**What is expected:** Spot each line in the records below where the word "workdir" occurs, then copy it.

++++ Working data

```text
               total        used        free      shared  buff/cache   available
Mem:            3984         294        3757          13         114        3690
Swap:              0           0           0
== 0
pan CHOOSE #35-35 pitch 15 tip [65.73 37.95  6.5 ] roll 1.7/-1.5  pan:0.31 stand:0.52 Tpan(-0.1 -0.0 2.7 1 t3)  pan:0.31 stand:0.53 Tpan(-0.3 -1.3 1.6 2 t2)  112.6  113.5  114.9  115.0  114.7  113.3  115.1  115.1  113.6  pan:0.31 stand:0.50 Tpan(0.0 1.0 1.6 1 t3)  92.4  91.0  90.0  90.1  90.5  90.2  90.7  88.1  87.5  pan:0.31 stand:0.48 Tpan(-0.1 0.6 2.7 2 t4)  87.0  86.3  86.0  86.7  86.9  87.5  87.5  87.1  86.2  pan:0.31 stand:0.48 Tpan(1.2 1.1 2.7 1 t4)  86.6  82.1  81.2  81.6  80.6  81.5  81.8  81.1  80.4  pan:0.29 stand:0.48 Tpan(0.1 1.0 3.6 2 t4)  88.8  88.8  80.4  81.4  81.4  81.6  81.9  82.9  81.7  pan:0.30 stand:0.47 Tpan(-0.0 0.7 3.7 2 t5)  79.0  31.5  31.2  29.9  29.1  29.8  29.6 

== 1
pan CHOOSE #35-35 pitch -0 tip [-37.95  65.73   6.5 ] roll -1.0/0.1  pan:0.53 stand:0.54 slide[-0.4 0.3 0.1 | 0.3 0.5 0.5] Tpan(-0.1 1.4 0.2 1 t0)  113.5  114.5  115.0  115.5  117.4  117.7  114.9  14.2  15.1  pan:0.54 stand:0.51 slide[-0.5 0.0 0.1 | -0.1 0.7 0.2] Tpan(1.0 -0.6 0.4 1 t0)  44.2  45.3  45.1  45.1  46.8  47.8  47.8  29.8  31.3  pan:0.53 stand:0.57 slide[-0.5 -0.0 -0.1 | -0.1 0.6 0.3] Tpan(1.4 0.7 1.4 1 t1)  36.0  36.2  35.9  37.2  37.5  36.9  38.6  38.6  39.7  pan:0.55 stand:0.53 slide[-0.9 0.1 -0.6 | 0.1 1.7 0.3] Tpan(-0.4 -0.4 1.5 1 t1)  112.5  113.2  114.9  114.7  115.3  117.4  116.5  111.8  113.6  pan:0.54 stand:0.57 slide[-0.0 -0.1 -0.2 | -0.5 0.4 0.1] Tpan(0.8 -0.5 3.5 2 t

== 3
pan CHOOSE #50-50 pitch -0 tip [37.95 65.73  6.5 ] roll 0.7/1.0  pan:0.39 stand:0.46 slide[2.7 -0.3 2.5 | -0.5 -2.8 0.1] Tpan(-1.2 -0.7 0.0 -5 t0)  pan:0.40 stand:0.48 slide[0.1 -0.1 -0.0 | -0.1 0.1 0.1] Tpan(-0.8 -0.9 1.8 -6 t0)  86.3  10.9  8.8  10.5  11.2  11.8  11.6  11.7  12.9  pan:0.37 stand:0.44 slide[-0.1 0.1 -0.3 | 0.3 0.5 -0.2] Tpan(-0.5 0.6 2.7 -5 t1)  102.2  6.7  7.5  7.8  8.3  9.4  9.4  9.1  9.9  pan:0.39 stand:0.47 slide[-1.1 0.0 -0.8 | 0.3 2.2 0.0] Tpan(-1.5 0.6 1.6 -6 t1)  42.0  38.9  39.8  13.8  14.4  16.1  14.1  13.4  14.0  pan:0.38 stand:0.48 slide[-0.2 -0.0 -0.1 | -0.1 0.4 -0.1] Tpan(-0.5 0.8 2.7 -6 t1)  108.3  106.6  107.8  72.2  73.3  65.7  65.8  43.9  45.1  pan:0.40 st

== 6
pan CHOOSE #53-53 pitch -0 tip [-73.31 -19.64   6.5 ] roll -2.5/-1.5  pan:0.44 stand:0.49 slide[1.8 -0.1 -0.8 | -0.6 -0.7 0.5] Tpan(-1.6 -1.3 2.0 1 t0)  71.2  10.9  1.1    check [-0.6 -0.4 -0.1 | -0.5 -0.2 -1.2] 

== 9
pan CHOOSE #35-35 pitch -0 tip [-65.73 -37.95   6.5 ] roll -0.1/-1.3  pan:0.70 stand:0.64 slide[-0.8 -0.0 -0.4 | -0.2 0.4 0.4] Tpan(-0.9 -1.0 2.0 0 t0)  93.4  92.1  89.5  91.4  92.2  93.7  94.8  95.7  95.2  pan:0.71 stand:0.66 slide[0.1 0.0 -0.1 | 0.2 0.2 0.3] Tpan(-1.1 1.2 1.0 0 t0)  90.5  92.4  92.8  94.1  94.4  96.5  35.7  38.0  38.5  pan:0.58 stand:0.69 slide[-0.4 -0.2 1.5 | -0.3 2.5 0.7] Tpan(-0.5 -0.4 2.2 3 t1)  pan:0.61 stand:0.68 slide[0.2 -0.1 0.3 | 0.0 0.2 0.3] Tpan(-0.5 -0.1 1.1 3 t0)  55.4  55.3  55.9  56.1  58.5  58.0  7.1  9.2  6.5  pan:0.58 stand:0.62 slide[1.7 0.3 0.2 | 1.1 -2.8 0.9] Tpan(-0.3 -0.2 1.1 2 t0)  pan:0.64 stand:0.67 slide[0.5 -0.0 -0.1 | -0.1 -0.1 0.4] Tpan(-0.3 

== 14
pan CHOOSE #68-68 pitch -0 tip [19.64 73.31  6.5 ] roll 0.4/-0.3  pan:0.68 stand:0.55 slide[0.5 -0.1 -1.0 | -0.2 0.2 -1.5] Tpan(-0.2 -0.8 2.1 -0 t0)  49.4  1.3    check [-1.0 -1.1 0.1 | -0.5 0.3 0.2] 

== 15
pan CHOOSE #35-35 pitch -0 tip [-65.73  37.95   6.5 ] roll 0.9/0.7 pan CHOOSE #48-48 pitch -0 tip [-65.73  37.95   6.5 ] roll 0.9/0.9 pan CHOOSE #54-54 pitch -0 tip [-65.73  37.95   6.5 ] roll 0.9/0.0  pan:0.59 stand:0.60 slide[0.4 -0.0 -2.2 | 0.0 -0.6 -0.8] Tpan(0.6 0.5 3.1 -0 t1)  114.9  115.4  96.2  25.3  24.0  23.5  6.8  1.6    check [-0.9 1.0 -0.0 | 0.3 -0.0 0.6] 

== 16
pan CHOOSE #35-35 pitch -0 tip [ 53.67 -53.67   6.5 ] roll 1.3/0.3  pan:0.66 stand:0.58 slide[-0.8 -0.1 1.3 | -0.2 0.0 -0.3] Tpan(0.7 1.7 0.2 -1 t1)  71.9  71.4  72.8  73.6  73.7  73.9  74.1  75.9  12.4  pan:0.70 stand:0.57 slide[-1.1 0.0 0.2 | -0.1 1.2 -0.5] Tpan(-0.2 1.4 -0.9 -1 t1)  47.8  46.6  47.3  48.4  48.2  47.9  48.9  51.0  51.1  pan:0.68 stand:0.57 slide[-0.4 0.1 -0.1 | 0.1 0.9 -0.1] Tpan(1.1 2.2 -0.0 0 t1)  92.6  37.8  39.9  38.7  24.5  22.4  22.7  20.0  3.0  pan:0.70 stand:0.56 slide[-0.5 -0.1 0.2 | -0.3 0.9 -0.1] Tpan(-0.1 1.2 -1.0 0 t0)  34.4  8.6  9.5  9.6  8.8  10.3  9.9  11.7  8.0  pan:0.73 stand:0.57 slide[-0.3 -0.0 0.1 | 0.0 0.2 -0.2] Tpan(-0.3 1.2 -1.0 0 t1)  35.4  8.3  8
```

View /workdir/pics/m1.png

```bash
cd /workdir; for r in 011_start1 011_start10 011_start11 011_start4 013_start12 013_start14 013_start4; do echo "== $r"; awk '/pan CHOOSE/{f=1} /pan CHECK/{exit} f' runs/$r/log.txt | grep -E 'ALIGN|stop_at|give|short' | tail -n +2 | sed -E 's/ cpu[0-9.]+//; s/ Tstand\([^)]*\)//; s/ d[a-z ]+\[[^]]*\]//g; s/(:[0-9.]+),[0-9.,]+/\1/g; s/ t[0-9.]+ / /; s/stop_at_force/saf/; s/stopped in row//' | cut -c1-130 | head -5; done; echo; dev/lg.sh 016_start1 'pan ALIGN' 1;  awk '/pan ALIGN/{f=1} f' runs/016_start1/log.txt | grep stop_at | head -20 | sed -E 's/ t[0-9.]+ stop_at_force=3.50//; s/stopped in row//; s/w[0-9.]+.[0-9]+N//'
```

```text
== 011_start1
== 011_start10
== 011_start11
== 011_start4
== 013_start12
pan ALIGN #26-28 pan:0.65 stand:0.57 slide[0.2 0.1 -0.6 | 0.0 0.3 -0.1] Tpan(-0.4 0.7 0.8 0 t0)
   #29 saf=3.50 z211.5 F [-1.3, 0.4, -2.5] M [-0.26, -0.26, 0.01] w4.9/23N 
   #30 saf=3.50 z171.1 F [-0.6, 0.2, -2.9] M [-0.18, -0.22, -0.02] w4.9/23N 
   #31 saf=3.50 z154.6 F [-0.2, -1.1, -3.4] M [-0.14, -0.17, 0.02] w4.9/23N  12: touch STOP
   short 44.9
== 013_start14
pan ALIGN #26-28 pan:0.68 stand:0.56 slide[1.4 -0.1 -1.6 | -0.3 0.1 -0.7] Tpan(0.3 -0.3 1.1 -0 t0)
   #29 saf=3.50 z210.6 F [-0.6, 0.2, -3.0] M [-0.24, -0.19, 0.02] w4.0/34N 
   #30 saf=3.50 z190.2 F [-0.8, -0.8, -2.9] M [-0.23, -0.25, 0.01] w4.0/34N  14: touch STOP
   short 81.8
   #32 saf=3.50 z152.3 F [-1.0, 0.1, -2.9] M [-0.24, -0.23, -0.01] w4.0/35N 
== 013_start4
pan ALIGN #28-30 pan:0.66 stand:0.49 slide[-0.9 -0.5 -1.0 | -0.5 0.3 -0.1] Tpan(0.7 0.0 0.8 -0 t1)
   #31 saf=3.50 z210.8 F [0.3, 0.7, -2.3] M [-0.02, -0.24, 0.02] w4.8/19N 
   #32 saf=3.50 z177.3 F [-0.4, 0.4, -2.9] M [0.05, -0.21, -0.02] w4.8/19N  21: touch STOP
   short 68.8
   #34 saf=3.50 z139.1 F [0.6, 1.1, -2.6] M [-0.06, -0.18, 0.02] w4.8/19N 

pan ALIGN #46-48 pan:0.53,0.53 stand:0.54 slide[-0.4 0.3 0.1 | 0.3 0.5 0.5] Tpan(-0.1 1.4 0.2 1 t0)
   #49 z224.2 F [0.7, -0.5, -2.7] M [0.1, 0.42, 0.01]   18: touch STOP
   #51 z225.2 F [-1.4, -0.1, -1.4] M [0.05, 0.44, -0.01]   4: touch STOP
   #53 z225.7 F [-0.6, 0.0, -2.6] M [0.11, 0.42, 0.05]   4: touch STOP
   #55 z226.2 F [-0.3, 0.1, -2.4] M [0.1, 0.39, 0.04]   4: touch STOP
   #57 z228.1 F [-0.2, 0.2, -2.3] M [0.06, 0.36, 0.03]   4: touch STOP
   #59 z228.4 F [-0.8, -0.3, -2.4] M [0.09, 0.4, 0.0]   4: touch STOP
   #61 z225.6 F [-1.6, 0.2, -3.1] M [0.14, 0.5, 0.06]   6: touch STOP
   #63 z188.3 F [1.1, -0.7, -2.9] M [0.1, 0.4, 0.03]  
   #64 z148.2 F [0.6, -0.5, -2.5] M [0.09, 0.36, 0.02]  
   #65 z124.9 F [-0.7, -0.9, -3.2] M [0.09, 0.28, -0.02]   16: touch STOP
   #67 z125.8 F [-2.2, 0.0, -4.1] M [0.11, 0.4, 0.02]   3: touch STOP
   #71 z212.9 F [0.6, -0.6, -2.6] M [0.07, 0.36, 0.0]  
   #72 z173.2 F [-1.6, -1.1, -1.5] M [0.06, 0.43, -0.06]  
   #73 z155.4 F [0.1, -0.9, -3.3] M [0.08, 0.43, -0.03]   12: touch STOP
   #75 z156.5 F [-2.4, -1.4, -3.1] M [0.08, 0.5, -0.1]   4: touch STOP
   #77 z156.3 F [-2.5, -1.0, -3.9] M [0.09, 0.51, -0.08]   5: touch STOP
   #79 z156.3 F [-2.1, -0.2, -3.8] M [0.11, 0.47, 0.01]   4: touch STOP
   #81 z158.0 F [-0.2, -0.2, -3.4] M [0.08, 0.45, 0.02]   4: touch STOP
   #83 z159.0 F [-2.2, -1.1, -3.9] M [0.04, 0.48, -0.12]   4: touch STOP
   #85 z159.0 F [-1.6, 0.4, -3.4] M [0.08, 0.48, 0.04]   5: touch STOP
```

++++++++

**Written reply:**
View /workdir/pics/m1.png
cd /workdir; for r in 011_start1 011_start10 011_start11 011_start4 013_start12 013_start14 013_start4; do echo "== $r"; awk '/pan CHOOSE/{f=1} /pan CHECK/{exit} f' runs/$r/log.txt | grep -E 'ALIGN|stop_at|give|short' | tail -n +2 | sed -E 's/ cpu[0-9.]+//; s/ Tstand\([^)]*\)//; s/ d[a-z ]+\[[^]]*\]//g; s/(:[0-9.]+),[0-9.,]+/\1/g; s/ t[0-9.]+ / /; s/stop_at_force/saf/; s/stopped in row//' | cut -c1-130 | head -5; done; echo; dev/lg.sh 016_start1 'pan ALIGN' 1;  awk '/pan ALIGN/{f=1} f' runs/016_start1/log.txt | grep stop_at | head -20 | sed -E 's/ t[0-9.]+ stop_at_force=3.50//; s/stopped in row//; s/w[0-9.]+.[0-9]+N//'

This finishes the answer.